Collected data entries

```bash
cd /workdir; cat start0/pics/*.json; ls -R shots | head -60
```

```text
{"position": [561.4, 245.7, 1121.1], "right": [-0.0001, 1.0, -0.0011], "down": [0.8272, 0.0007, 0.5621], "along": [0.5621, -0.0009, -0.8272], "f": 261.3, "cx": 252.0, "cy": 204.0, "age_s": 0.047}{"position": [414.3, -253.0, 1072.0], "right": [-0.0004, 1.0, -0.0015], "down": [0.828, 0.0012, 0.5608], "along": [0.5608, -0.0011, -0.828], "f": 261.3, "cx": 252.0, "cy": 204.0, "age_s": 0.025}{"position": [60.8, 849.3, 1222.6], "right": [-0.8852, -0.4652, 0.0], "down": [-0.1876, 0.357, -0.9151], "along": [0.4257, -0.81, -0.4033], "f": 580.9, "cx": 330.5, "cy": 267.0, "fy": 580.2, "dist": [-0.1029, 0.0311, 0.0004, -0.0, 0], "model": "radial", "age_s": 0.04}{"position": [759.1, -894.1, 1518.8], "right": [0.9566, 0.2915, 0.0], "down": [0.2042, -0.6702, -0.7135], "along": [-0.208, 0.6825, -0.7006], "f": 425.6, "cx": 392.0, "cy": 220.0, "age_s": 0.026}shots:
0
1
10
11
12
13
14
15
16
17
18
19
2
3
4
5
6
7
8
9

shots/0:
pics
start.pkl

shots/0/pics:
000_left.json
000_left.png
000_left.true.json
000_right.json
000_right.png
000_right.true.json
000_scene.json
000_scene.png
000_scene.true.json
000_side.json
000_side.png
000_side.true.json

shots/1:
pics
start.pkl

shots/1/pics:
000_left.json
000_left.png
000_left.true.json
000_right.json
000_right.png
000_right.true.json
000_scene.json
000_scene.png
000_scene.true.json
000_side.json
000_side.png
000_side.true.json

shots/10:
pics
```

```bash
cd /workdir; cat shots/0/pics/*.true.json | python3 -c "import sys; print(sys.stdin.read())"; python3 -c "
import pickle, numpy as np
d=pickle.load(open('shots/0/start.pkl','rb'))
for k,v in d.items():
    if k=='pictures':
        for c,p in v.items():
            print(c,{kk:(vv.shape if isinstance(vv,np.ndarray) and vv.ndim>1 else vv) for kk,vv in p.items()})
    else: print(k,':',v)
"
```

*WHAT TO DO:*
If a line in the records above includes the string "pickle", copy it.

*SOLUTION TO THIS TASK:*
import pickle, numpy as np
d=pickle.load(open('shots/0/start.pkl','rb'))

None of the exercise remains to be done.